Last month, representatives from each of the four bidders — Capital Play, Empire Racing, Excelsior Racing and the New York Racing Association — outlined their plans to the members of a state racing panel in Albany. In addition to controlling Aqueduct Race Track in South Ozone Park, and Belmont Park Race Track on the Queens-Nassau border, the winning bidder would run Saratoga Race Course, located upstate. The three tracks constitute the state’s racing franchise, which the New York Racing Association has run since 1955.
Empire Racing’s $2 billion proposal centers on the construction of a 325-room hotel and entertainment complex on Aqueduct’s 200 acres. It would include the development of Aqueduct Live! — modeled after Woodbine Live! at Woodbine Racetrack in Toronto. Aqueduct Live! would have high-end bars, restaurants, shops and a live music venue, according to Empire Racing spokesman Dave Vermillion.
Both Aqueduct and Belmont would get new backstretch areas and Belmont would also see the construction of a row of new corporate suites overlooking the racing area.

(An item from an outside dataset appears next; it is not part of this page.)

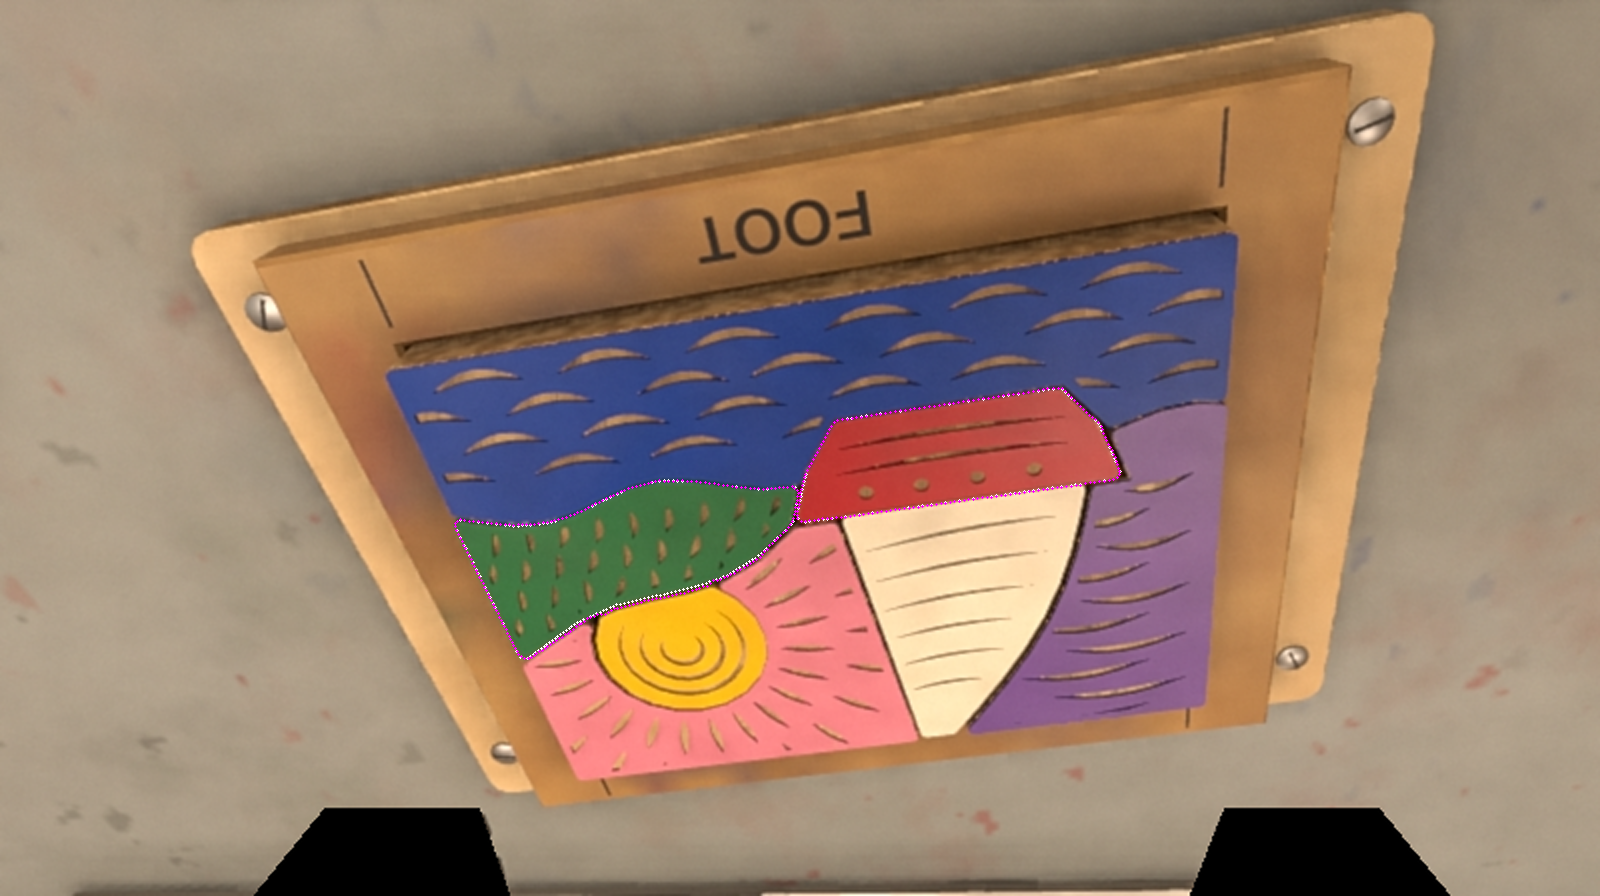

Capital Play, a group of Australian investors, pitched their plan for the development of a similar hotel and entertainment complex that would be geared toward 21- to 35-year-olds. The three sub-options within their proposal, each of which includes the creation of a multistory hotel tower, range in price from $730 million to $1.8 billion.
Through aggressive subway and billboard ad campaigns, Capital would target women, many of whom don’t regularly visit the tracks. “Our goal is to reinvent New York state horse racing,” Capital Play CEO Karl O’Farrell told panel members.
Excelsior Racing would make grandstand, clubhouse and racetrack improvements at Aqueduct, but the lion’s share of its investment would be put toward the construction of a 500-room hotel at Belmont.
Excelsior, whose advisory board members include famed jockey Jerry Baily and the Rev. Floyd Flake, the pastor of Jamaica’s Greater Allen Cathedral, won the endorsement of a nine-member recommendation committee last November. The committee, formed by former Gov. George Pataki, placed Empire second in its preference ranking.
The New York Racing Association fared poorly in November because of what many committee members viewed as a checkered history of fiscal irresponsibility. It declared bankruptcy last November.
As it petitions the state to renew its contract, NYRA’s proposal does not center on large development projects. It would instead change its status as a nonprofit corporation to a not-for-profit one, and make changes to its simulcasting pricing model. All the interested firms proposed installing video lottery terminals at Belmont and Aqueduct.
The panel evaluating the proposals includes three of Gov. Eliot Spitzer’s appointees, two members of the Assembly and two members of the state Senate, including John Sabini (D-Jackson Heights). They will deliver a decision to Spitzer by the end of May. If NYRA is not selected by Spitzer and the Legislature, a new firm will assume control of the franchise on Jan. 1, 2008.
Although many in South Ozone Park have expressed concern about Aqueduct’s future, Vermillion said: “Anything that we do will be in full cooperation with the community. We’re not just going to drop a hotel in here without talking to people.”
Citing the concerns of some of her constituents, Assemblywoman Audrey Pheffer (D-Ozone Park) said that a hotel built too close to homes and businesses may be detrimental. But she added that South Queens would benefit from the tax revenue the facility would generate. Merchants on Crossbay Boulevard and other commercial strips may also enjoy increased business, Pheffer said.
Sabini said that because so many hotels already exist around Kennedy Airport, the Aqueduct resort might be an “easy sell.” But he said that he would not endorse or oppose any plan until he had a better sense of the scope of the development.